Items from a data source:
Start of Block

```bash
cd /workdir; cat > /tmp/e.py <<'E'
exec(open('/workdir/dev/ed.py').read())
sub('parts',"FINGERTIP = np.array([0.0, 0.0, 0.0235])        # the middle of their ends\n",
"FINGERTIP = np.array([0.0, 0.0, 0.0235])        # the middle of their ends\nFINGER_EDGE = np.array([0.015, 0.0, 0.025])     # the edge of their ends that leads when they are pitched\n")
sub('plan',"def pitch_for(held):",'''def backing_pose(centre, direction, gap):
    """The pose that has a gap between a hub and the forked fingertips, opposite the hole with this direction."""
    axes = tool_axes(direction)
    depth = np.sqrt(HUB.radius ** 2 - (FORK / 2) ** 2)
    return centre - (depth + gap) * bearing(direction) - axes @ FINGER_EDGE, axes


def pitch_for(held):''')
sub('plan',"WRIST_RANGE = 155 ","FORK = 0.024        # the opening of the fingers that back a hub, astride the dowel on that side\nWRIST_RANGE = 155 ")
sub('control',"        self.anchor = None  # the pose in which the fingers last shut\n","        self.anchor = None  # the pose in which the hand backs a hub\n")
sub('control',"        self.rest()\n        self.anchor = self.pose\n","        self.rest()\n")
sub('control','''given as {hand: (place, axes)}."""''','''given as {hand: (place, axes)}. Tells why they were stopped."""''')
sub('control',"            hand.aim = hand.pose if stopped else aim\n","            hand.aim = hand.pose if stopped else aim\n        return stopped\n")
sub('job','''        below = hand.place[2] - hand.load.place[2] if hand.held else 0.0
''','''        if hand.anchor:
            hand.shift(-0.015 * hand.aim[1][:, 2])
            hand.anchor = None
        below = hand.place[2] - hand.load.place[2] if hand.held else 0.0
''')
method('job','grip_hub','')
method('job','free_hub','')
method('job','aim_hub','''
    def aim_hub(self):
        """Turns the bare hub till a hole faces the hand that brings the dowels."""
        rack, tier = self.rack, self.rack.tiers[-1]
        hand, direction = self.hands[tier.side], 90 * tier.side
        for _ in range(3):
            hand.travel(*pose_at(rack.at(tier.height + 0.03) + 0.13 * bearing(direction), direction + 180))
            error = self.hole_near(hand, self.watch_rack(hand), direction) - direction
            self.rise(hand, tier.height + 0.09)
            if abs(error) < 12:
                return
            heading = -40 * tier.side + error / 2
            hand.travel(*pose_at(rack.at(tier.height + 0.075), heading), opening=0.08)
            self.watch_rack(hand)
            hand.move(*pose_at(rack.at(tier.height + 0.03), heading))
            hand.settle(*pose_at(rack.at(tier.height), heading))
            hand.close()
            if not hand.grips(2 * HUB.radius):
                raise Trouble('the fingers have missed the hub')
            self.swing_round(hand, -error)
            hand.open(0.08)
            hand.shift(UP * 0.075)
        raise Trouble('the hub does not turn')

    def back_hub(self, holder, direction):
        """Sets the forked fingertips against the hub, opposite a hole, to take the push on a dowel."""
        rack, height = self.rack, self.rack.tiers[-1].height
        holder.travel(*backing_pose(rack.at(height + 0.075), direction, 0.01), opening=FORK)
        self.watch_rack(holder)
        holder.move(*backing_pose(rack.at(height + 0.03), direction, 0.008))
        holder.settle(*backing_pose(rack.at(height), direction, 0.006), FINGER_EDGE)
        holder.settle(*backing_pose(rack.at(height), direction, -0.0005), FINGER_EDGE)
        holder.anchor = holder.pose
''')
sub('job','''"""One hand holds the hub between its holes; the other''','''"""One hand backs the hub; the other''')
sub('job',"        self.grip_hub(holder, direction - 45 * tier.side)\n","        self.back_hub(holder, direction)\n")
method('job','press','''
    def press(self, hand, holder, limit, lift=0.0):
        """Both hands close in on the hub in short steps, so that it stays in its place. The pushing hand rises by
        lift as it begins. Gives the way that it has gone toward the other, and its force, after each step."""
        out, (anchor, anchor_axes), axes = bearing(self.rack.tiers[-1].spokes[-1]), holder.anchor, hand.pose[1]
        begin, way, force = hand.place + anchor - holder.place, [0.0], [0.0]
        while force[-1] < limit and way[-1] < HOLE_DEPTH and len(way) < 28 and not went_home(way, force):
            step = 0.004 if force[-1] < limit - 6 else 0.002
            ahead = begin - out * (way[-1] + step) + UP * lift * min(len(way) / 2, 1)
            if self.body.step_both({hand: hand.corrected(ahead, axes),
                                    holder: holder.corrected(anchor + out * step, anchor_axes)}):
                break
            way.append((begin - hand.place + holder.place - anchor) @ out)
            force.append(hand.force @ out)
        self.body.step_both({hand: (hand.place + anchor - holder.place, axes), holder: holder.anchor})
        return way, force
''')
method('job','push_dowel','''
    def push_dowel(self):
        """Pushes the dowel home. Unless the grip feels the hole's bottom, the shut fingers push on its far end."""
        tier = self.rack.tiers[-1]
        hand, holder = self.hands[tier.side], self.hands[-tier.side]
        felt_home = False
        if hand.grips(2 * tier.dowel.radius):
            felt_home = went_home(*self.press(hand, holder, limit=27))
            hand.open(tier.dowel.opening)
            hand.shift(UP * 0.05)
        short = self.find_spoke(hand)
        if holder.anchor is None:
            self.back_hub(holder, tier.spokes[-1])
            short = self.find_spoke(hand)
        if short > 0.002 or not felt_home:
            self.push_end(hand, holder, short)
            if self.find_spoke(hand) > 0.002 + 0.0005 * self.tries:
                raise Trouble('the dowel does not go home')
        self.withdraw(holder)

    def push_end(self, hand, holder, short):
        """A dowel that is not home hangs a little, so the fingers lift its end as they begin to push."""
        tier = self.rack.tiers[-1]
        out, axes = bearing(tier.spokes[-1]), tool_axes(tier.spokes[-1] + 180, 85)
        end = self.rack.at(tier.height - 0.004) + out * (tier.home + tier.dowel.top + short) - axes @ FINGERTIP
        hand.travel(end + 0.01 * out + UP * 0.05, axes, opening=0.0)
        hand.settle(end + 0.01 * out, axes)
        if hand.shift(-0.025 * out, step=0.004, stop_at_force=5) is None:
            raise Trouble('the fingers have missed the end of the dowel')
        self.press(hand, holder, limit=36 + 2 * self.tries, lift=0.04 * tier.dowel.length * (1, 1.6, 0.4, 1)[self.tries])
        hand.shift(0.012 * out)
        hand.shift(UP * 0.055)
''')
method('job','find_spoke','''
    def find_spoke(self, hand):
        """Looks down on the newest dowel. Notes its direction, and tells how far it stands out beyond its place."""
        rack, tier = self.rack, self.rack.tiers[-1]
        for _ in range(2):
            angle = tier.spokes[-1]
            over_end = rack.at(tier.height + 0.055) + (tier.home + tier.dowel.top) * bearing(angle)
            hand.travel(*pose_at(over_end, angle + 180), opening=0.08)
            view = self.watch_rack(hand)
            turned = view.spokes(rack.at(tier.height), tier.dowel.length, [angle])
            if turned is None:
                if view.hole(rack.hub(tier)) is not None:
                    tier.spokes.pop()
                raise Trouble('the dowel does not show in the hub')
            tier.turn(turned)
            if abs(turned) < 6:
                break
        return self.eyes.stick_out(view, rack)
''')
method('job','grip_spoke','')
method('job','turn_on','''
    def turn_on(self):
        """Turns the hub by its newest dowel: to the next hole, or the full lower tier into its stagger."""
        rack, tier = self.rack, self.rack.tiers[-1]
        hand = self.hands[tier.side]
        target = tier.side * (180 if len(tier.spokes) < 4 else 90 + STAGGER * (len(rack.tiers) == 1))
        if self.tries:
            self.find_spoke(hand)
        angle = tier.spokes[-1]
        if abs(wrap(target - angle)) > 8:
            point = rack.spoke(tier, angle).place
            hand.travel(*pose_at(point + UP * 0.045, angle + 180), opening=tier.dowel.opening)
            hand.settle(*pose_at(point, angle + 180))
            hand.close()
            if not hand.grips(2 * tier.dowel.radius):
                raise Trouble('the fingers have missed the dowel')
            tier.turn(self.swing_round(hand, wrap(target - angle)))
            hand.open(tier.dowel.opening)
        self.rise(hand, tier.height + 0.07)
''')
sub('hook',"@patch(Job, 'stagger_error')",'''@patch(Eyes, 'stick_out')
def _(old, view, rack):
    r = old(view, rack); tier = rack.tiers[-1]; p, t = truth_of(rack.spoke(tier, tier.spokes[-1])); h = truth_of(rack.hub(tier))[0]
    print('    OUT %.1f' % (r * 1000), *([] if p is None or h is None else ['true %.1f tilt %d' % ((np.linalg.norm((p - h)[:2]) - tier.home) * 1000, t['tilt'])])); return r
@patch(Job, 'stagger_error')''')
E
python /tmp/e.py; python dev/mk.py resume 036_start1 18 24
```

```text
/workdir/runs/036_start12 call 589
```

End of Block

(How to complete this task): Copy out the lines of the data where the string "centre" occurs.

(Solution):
sub('plan',"def pitch_for(held):",'''def backing_pose(centre, direction, gap):
    return centre - (depth + gap) * bearing(direction) - axes @ FINGER_EDGE, axes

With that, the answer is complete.